Когда ее партия подходила к завершению, вступил Фелипе. Он несколько секунд повторял движения супруги, демонстрируя зрителям, что этот танец – не импровизация в чистом виде, а тщательно отрепетированный хореографический номер. Теперь в центре внимания оказался Фелипе. Он принял эффектную позу, демонстрируя свои узкие бедра и стройную, изогнутую буквой «С» спину, и, помедлив с пару мгновений, начал вращаться, отбивая ногой серию мощных, так что подрагивал пол, ударов. Звук, с которым металл впечатывался в дерево, рикошетил от зеркальных стен. Движения Фелипе были даже чувственнее, чем у его супруги, и уж точно куда кокетливее. Складывалось ощущение, будто он заигрывает с классом: его руки оглаживали тело то вверх, то вниз, бедра покачивались из стороны в сторону. Соня не могла пошевелиться.

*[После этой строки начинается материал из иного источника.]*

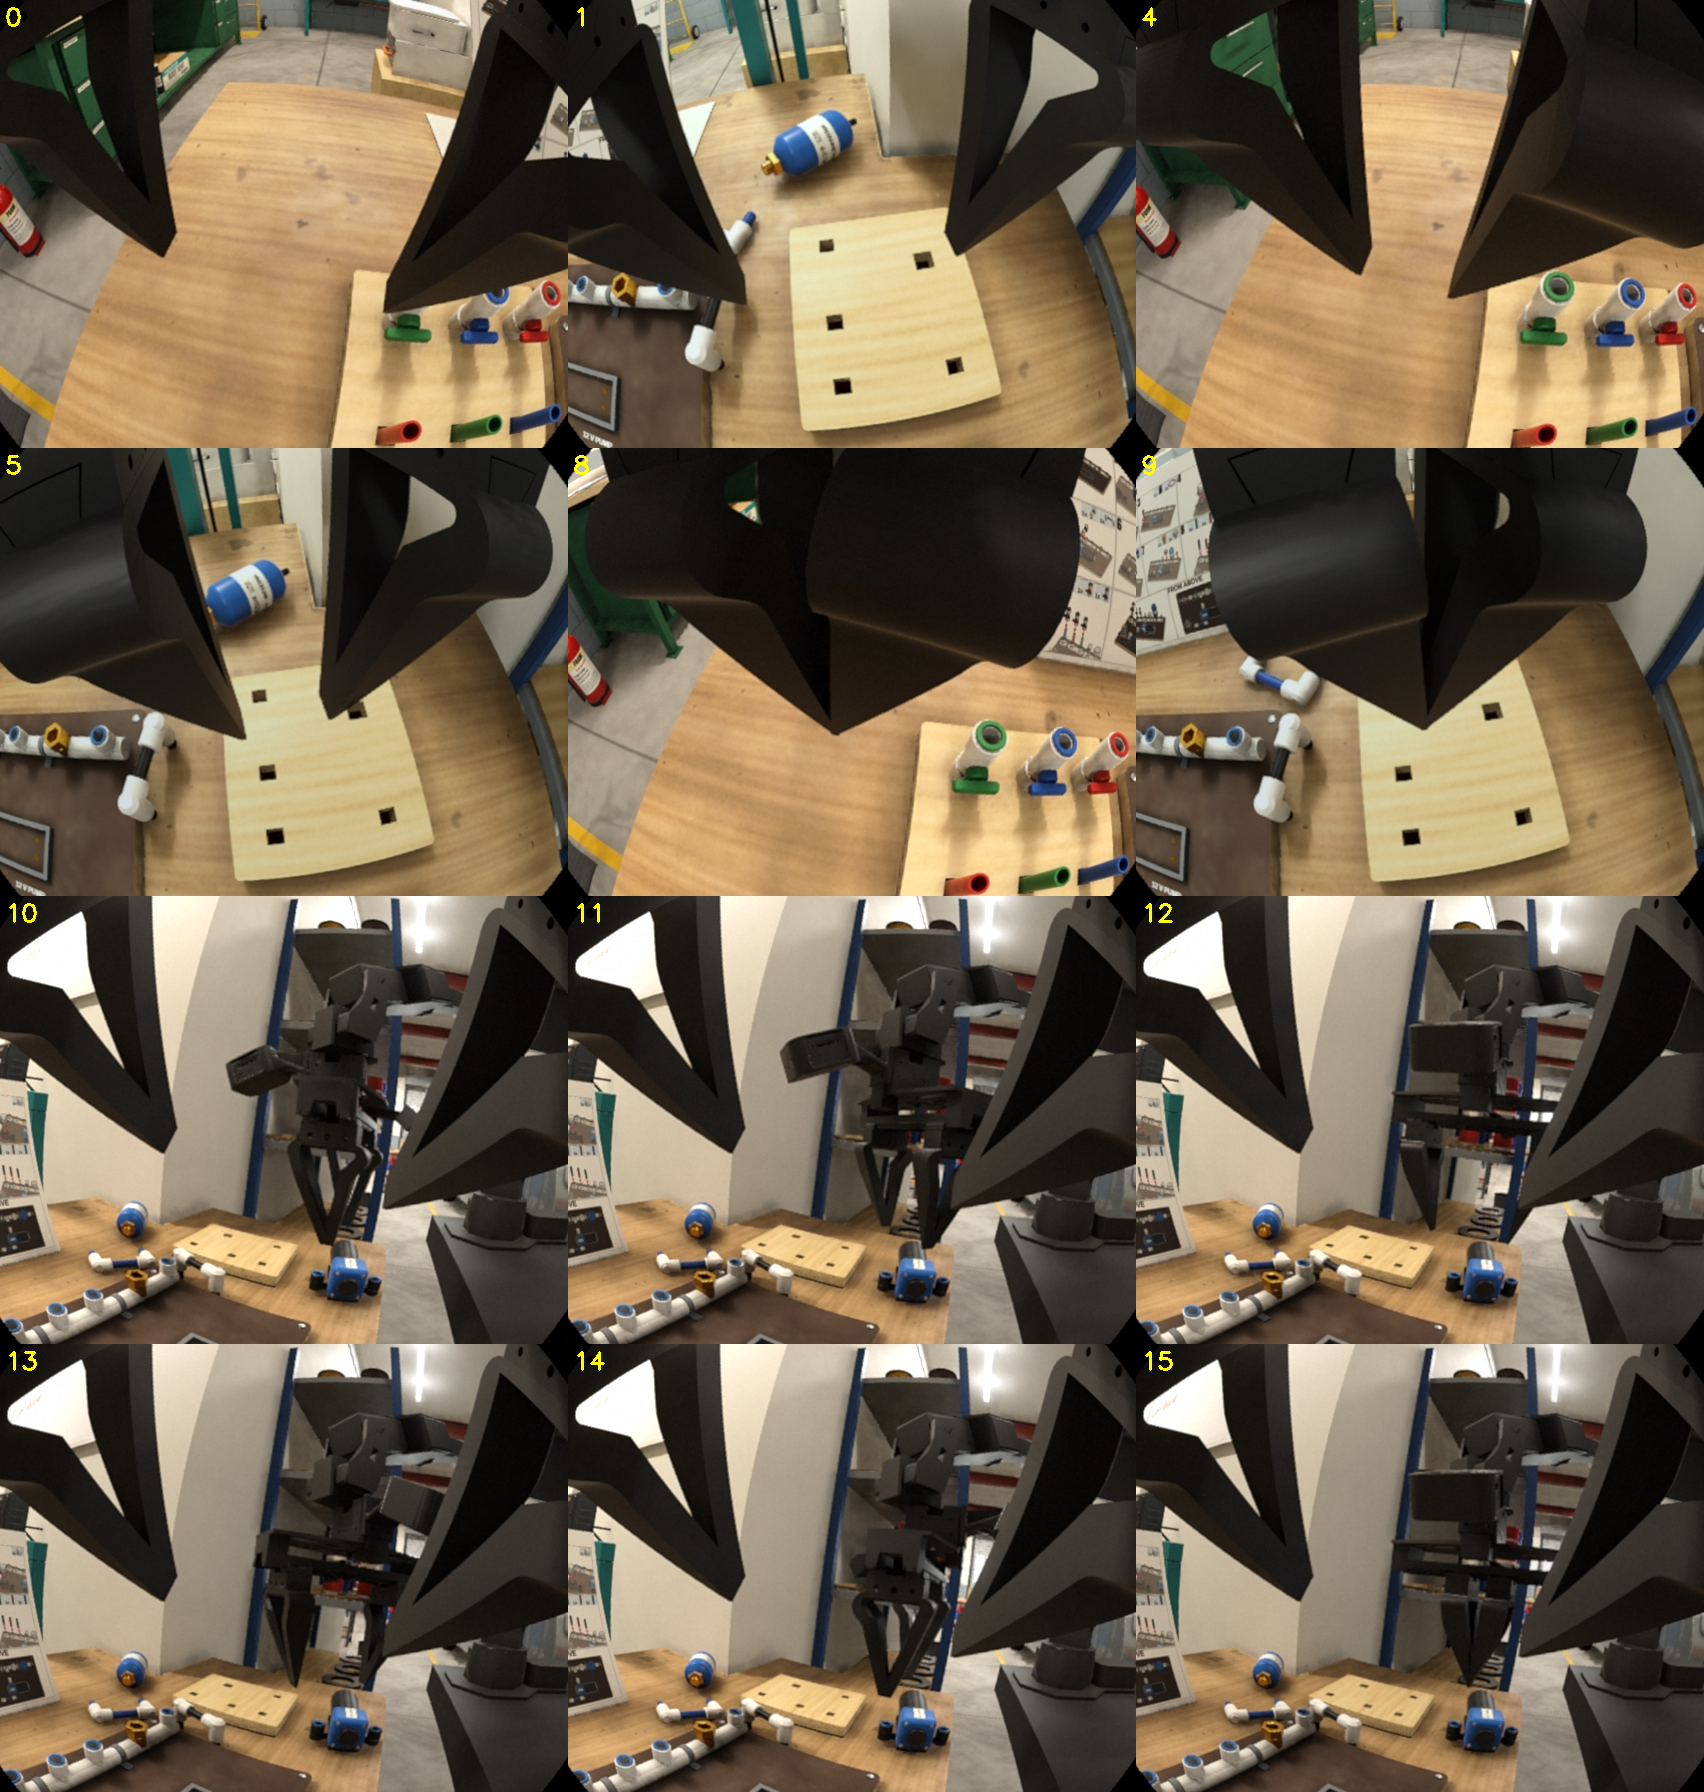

Словно соревнуясь с Корасон, он выполнил гораздо более сложную последовательность шагов, раз за разом каким-то чудом возвращаясь на одно и то же место; их топот заглушал музыку. Необыкновенная страстность исполнения бралась, кажется, из воздуха.
Фелипе застыл в финальной позе: глаза обращены к потолку, одна рука убрана за спину, другая лежит на груди – воплощение самой надменности. Откуда-то сзади донеслось тихое «Оле!». Это была Корасон; даже ее тронуло исполнение мужа, его полное погружение в танец. Воцарилась тишина.
Спустя пару секунд ее, разразившись восторженными аплодисментами, нарушила Мэгги. Захлопали, правда с меньшим энтузиазмом, и остальные ученики.
Фелипе расплылся в улыбке, от надменности не осталось и следа. Корасон вышла вперед и, сверкнув пожелтевшими зубами, задала группе непростой вопрос:
– Фламенко? Завтра? Хотите?
Несколько норвежек, немного смущенных столь откровенным проявлением эмоций, начали переговариваться; «партнеры по найму» между тем поглядывали на часы: не скоро ли закончится оплаченное время? Переработка в их планы не входила.
– Да, – отозвалась Мэгги. – Я хочу.
Соне было не по себе. Уж слишком разительно фламенко отличается от сальсы. От всего того, что она увидела за последние двенадцать часов. Танец – душевное переживание. Ну а беззаботная сальса являлась отличным способом спрятаться от сильных эмоций, к тому же именно ей они и приехали учиться.
Все остальные ученики уже разошлись, и Соне нужно было на воздух.
– Адьос![14] – попрощалась Корасон, собиравшая свою сумку. – Аста луэго![15]